Готовый к услугам Ной Пок.
P. S. Я всегда говорил сэру Джону, чтобы он держал курс подальше от писательства. Но он только и делал, что строчил день и ночь целую неделю. Что посеешь, то и пожнешь! Ветер переменился, и мы поднимем якорь, как начнется прилив. Поэтому ставлю точку.
NВ. Сэр Джон малость разошелся по поводу того, что я съел обезьяну. Такой случай и вправду был со мной в Карибском море, за четыре года до того, как мы встретились с ним. На вкус она была неплоха, но от ее вида делалось не по себе. Мне так и чудилось, что я ухватил нашего с миссис Пок младшенького!»

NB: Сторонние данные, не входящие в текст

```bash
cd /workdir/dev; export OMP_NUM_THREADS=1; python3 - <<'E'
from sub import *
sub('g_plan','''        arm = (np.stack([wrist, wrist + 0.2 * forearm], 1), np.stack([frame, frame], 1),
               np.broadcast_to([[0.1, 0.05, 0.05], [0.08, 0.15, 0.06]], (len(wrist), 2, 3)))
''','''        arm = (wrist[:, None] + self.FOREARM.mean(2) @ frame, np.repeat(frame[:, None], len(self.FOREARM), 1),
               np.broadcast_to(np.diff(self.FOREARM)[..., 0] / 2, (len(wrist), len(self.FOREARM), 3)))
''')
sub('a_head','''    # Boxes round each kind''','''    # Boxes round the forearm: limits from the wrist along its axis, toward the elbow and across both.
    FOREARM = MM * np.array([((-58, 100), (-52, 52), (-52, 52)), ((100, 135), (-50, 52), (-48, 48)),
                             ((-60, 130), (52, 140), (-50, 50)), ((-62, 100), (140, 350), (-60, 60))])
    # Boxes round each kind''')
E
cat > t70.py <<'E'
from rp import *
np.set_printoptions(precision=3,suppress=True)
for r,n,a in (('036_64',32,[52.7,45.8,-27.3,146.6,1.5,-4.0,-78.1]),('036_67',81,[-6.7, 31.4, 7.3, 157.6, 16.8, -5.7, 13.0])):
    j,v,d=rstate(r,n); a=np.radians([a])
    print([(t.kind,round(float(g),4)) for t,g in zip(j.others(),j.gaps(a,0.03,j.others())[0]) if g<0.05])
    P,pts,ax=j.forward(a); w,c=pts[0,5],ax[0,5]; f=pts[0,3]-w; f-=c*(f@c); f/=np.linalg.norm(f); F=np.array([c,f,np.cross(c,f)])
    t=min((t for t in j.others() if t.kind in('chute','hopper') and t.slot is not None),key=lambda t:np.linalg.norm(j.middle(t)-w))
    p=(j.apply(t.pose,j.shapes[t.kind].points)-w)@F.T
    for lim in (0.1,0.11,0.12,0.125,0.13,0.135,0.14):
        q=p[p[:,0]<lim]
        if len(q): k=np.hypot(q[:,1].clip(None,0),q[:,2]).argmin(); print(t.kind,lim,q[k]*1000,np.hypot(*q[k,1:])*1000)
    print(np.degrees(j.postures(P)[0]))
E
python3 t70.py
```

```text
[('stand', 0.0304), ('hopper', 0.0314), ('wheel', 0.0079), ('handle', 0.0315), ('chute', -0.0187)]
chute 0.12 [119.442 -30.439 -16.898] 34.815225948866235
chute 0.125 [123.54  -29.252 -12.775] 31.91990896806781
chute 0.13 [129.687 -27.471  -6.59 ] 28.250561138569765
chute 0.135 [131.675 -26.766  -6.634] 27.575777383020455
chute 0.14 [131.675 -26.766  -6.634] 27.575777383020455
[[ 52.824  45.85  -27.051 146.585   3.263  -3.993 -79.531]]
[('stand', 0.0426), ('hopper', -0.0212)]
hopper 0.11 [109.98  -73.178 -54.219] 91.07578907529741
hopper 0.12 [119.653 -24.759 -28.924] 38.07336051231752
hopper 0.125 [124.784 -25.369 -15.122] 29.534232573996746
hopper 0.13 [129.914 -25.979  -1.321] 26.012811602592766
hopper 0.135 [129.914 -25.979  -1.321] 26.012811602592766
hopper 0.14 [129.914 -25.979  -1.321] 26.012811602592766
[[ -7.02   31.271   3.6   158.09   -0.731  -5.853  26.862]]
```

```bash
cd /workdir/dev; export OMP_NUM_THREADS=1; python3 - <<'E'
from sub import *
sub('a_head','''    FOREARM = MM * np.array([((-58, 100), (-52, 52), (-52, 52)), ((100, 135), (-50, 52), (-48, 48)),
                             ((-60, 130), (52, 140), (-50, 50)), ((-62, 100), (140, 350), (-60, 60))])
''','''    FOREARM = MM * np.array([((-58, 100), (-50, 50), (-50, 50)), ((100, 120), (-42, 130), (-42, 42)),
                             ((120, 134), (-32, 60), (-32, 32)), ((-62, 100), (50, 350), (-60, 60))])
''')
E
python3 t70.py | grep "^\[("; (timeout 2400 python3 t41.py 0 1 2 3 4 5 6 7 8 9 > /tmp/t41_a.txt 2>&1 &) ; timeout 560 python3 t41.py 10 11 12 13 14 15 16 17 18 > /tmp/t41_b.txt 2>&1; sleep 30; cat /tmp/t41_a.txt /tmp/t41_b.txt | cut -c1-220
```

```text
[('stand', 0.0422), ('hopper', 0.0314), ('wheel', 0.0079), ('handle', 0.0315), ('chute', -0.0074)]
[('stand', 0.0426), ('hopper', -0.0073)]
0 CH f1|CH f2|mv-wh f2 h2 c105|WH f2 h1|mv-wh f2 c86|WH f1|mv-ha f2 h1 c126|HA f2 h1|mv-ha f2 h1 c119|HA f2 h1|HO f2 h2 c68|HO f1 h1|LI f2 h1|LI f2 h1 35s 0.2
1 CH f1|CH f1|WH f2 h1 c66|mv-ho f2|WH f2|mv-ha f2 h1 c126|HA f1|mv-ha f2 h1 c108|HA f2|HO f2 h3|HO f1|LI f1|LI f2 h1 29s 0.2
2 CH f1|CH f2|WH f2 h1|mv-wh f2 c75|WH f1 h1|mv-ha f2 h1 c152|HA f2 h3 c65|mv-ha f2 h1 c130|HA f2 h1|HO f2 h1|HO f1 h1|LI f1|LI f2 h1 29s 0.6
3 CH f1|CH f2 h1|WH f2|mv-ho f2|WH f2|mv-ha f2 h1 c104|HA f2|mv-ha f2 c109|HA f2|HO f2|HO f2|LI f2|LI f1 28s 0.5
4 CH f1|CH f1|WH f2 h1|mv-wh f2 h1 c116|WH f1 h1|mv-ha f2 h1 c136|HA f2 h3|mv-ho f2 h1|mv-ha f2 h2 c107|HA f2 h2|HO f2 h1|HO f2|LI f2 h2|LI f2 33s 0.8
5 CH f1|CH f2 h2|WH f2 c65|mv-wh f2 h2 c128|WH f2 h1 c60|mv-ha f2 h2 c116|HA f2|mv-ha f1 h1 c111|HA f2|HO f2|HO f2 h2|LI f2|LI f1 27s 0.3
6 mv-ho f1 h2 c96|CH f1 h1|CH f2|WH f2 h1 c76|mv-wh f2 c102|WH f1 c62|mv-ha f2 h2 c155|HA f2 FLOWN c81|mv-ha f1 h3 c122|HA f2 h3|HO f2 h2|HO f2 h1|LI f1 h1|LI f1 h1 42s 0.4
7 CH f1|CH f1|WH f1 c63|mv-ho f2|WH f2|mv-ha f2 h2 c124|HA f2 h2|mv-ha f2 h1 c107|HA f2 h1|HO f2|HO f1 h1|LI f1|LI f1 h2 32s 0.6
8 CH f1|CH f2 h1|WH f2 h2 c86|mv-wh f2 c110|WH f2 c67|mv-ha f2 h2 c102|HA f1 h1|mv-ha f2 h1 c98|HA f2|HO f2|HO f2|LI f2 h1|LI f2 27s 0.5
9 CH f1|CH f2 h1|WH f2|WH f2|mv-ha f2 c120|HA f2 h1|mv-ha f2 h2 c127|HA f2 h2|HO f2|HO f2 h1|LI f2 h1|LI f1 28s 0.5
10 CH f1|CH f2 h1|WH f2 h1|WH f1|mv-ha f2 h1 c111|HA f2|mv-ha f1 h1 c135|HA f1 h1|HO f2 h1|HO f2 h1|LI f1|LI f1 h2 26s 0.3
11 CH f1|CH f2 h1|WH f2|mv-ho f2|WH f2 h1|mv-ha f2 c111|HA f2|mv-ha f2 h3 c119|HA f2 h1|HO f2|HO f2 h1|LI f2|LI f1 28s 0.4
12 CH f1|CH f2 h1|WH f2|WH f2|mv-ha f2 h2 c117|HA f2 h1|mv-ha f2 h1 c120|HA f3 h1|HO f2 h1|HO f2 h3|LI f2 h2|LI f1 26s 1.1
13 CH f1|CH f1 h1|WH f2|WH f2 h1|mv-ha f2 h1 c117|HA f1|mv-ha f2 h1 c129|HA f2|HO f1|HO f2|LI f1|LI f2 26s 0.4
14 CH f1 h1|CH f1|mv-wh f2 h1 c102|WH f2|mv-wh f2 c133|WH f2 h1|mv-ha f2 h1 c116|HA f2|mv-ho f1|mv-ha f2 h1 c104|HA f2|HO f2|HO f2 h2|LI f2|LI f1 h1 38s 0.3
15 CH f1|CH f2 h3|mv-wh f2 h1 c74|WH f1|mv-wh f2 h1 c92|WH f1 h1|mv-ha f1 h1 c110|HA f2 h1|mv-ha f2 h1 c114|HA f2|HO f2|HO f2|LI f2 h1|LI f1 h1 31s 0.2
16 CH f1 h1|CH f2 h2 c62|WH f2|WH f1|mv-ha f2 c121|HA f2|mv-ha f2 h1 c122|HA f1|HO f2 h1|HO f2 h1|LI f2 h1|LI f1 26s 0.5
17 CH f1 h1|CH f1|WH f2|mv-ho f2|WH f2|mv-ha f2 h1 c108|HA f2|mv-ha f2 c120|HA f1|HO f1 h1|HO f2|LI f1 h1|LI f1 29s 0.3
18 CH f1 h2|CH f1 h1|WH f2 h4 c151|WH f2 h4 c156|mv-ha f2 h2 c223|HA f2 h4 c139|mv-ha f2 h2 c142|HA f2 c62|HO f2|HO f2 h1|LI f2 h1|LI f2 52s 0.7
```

ГЛАВА I. Родословная автора, а также его отца
Философ, создавший новую теорию, обязан привести хотя бы самые элементарные доказательства разумности своих позиций, а историк, который берется излагать чудесные события, дотоле неизвестные человечеству, должен, из уважения к чужим мнениям, представить надежные свидетельства своей правдивости. Эти два важнейших требования ставят меня в своеобразное положение, так как в подтверждение моей философии я могу сослаться лишь на ее убедительность, и не имею иных свидетелей, кроме себя самого, чтобы удостоверить те поразительные факты, которые теперь впервые будут предложены вниманию читающего мира. Я сознаю всю тяжесть лежащей на мне ответственности, ибо истина бывает иной раз так мало правдоподобна, что кажется вымыслом, а вымысел бывает так похож на истину, что неискушенный человек потом готов уверять, что он сам видел, как все это было. Об этом следует помнить всем нашим историкам: знание обстоятельств в одном случае избавит их от разочарования, связанного с тем, что свидетельские показания, добытые ценой больших усилий, окажутся опровергнутыми, а в другом — от тяжелого и бесполезного труда. Что до меня, то взамен, как выражаются французы, «les pieces justificatives»note 1 для моих теорий и фактов я могу снискать доверие читателя, лишь изложив без прикрас историю моего происхождения, рождения, воспитания и жизни до того времени, когда мне довелось увидеть те удивительные вещи, которые мне дано счастье поведать, а читателю — вскоре узнать.